An elevator starts from rest with a constant upwards acceleration of 1m in the first 1.4 seconds. A passenger in the elevator is holding a 6.3 kg bundle at the end of the vertical cord. what is the tension in the cord as the elevator accelerates. the acceleration of gravity is 9.8 m/s squared
To find the tension in the cord, we can use Newton's second law of motion, which states that the net force on an object is equal to the mass of the object multiplied by its acceleration.
In this case, the object is the bundle held by the passenger, and the net force acting on it is the tension in the cord. The acceleration of the bundle is the same as the elevator's acceleration, given as 1 m/s^2.

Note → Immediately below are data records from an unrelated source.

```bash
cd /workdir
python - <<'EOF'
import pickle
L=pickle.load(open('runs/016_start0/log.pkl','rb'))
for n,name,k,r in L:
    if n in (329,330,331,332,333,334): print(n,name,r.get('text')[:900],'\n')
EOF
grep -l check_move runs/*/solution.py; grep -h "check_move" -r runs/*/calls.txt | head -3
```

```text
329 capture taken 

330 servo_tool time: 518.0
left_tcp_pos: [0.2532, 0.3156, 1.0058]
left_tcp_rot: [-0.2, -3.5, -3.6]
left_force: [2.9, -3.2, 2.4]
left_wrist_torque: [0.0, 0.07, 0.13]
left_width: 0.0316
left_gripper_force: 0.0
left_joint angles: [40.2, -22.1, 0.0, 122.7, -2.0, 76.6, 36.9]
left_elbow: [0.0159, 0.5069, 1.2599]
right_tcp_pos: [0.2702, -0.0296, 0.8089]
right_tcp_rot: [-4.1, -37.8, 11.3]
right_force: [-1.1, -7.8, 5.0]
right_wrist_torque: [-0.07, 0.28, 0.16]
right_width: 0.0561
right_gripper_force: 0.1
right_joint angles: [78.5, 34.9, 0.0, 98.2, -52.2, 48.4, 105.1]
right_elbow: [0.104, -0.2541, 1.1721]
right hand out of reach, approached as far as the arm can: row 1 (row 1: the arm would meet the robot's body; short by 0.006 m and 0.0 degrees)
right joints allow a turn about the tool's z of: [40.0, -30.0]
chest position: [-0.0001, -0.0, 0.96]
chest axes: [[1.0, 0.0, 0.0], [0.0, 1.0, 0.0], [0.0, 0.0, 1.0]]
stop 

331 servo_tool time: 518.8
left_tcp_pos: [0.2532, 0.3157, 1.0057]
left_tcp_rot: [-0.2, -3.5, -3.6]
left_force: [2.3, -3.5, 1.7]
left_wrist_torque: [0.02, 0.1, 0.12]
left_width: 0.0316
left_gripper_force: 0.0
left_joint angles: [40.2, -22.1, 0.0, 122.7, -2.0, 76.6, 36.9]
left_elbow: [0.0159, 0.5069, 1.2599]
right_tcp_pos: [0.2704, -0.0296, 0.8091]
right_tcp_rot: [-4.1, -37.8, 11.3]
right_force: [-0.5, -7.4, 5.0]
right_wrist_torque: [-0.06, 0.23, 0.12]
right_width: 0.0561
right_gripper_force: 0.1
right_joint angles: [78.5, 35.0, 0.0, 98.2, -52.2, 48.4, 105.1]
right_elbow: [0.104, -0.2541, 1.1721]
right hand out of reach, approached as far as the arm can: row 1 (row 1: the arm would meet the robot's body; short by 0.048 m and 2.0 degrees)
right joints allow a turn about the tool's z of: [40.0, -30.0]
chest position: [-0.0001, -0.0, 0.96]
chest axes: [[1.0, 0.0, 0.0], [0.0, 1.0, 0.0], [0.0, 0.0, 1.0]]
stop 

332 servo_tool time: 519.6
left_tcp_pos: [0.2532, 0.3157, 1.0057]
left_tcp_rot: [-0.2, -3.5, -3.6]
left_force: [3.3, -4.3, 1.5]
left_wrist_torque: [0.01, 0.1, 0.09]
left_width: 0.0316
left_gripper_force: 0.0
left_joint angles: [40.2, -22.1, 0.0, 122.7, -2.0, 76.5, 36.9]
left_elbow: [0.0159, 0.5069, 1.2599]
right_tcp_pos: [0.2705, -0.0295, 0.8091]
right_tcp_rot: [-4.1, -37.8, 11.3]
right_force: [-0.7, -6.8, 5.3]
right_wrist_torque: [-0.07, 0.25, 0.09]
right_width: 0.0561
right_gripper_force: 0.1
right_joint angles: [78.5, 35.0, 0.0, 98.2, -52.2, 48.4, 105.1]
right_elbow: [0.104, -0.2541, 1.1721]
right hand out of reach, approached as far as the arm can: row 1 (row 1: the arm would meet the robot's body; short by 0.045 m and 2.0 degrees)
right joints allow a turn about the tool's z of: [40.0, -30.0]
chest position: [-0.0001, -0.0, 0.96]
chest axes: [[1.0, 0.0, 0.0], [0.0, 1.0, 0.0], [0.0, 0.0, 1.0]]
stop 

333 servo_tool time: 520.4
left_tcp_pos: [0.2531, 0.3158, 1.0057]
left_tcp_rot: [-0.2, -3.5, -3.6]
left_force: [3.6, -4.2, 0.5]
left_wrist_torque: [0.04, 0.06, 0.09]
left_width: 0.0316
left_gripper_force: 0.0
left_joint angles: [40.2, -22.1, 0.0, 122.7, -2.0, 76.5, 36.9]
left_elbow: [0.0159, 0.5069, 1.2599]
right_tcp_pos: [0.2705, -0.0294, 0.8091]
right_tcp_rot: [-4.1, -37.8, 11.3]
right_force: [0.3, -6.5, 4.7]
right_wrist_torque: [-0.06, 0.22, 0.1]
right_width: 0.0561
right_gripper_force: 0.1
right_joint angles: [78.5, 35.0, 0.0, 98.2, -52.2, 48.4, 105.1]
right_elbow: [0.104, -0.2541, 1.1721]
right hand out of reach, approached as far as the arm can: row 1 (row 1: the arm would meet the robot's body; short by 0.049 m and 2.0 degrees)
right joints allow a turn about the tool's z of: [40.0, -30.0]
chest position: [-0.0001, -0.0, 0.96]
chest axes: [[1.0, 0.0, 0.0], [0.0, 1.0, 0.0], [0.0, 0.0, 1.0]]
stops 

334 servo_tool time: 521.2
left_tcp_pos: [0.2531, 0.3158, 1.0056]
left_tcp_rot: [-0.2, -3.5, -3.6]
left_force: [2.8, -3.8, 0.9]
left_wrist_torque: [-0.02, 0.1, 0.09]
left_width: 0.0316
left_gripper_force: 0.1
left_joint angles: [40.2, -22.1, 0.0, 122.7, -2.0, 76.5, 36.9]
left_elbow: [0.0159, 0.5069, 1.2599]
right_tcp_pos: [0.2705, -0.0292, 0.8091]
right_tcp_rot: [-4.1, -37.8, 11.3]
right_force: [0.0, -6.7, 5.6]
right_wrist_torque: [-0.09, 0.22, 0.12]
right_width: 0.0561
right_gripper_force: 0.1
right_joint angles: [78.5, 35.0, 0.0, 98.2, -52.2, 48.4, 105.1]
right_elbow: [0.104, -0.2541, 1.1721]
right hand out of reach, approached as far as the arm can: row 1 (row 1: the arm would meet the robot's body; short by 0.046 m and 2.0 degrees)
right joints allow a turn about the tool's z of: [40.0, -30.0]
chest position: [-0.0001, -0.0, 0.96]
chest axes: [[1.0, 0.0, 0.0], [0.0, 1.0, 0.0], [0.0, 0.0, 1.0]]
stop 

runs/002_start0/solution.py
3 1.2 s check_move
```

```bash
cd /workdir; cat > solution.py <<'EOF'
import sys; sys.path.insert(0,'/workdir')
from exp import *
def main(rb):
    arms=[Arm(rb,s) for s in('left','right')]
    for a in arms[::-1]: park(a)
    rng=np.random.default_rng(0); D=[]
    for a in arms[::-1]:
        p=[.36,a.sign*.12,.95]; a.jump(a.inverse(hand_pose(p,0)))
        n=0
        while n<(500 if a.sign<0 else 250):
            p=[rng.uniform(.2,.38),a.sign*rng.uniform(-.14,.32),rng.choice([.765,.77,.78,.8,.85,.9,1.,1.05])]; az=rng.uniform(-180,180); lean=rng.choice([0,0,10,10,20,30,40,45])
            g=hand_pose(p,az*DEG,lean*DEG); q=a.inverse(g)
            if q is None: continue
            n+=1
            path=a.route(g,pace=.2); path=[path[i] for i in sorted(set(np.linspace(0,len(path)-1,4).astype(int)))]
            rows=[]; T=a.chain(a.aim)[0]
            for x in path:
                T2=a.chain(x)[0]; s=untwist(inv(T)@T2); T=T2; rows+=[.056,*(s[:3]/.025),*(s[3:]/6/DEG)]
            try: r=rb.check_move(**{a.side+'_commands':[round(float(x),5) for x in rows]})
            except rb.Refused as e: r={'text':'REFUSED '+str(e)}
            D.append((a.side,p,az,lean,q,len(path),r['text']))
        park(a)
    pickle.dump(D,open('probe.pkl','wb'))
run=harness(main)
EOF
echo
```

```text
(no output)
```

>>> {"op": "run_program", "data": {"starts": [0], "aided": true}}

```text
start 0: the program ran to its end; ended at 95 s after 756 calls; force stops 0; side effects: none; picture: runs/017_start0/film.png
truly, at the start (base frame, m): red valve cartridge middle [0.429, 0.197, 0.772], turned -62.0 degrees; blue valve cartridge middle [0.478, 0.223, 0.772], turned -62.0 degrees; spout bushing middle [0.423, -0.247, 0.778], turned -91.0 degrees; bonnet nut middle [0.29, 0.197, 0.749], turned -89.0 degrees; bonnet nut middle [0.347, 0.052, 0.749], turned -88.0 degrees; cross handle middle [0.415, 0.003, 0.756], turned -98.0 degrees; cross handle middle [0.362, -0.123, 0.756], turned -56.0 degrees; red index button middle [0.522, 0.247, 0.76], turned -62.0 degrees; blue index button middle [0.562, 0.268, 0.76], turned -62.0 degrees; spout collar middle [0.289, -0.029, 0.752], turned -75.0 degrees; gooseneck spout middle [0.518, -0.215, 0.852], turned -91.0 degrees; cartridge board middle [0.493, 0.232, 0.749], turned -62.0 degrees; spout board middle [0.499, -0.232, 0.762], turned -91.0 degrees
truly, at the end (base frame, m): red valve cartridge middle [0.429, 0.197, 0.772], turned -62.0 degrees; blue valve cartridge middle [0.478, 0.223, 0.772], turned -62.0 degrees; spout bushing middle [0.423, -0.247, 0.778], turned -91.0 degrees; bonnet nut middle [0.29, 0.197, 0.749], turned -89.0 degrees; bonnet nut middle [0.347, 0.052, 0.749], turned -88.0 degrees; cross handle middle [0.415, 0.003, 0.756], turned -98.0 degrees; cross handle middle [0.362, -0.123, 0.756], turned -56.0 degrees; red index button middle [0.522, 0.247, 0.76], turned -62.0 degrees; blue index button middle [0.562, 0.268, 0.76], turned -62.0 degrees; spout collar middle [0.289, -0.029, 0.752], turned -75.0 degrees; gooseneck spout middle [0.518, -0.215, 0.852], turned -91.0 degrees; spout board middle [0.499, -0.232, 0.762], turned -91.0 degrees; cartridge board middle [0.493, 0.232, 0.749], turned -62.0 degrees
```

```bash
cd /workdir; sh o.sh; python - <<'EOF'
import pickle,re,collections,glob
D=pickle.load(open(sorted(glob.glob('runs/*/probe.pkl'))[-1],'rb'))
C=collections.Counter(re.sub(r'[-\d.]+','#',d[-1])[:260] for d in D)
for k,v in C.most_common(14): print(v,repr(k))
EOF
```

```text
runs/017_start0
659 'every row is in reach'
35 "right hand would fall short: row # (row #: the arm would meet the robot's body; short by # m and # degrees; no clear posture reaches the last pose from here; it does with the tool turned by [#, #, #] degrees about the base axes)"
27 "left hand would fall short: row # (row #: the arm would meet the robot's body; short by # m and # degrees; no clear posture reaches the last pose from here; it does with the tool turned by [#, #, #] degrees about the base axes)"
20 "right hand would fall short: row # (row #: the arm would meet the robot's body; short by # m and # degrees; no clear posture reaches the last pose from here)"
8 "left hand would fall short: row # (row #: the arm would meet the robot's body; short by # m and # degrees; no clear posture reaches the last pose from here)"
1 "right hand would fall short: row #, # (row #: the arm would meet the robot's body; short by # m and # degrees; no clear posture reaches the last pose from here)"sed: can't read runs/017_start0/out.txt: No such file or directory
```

Let's break down the problem step by step:
Step 1: Find the gravitational force acting on the bundle.
The gravitational force (Fg) can be calculated using the formula: Fg = m * g, where m is the mass of the object and g is the acceleration due to gravity (9.8 m/s^2). Given that the mass of the bundle is 6.3 kg, we can calculate Fg.
Fg = 6.3 kg * 9.8 m/s^2 = 61.74 N
Step 2: Find the net force on the bundle.
The net force (Fnet) acting on the bundle is the difference between the tension in the cord and the gravitational force.
Fnet = Ftension - Fg
Step 3: Use Newton's second law to relate the net force to the acceleration.
According to Newton's second law, Fnet = m * a, where m is the mass of the object and a is the acceleration. Rearranging the equation, we get Ftension = m * a + Fg.
Step 4: Calculate the tension in the cord.
Ftension = (6.3 kg * 1 m/s^2) + 61.74 N
Ftension = 6.3 N + 61.74 N
Ftension = 68.04 N
Therefore, the tension in the cord as the elevator accelerates is 68.04 N.